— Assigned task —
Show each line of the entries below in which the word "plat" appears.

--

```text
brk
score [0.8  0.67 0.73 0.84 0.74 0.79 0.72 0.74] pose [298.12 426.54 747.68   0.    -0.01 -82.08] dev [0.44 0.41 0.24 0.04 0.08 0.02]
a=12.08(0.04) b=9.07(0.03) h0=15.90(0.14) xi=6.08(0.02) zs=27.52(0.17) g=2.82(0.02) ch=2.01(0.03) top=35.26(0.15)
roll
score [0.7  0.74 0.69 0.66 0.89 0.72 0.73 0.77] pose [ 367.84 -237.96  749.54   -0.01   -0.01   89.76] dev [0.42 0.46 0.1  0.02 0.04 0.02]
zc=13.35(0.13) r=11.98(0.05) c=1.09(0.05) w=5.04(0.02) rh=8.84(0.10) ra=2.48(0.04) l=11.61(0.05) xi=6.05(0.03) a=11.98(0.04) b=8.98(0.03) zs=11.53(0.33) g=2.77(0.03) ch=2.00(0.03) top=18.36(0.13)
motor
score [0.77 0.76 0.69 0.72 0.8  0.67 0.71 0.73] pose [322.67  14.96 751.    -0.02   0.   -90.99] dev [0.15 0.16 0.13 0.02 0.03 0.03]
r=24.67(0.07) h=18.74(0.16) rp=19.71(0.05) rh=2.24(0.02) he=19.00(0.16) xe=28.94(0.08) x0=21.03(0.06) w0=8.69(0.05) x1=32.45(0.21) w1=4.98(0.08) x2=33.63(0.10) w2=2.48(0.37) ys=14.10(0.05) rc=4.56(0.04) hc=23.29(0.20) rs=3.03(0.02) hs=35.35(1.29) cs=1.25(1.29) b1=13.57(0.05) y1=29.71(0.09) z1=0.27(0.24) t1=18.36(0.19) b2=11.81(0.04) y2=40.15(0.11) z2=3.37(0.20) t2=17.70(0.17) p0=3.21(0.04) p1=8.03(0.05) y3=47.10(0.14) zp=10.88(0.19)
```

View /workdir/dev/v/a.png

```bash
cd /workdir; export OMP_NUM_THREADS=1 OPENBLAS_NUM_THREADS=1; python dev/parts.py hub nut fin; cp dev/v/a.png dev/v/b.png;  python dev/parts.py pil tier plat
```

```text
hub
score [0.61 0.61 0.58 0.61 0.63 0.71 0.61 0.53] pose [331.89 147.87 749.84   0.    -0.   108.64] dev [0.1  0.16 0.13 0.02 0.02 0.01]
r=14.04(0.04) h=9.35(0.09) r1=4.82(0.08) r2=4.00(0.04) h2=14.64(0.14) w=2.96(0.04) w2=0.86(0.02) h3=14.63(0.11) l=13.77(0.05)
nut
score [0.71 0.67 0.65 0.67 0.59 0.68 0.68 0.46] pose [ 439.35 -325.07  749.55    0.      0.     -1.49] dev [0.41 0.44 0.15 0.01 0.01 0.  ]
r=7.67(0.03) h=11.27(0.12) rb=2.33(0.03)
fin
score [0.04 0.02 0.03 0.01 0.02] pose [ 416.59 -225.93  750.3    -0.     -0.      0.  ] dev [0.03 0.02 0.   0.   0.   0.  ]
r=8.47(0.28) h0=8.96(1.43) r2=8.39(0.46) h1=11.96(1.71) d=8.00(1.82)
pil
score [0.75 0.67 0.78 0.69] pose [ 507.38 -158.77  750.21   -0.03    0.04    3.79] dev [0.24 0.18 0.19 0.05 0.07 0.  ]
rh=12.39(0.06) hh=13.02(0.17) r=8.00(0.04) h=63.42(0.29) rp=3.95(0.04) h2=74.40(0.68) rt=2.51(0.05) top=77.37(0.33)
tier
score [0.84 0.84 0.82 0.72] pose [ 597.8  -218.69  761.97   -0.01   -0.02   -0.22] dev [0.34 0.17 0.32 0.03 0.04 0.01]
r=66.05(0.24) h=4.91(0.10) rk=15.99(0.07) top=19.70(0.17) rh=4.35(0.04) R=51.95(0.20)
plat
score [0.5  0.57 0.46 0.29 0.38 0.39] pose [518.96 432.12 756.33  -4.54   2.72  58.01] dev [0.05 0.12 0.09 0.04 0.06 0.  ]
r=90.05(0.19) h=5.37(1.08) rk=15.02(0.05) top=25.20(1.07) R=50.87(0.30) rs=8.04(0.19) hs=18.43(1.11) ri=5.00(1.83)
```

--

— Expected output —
cd /workdir; export OMP_NUM_THREADS=1 OPENBLAS_NUM_THREADS=1; python dev/parts.py hub nut fin; cp dev/v/a.png dev/v/b.png;  python dev/parts.py pil tier plat
plat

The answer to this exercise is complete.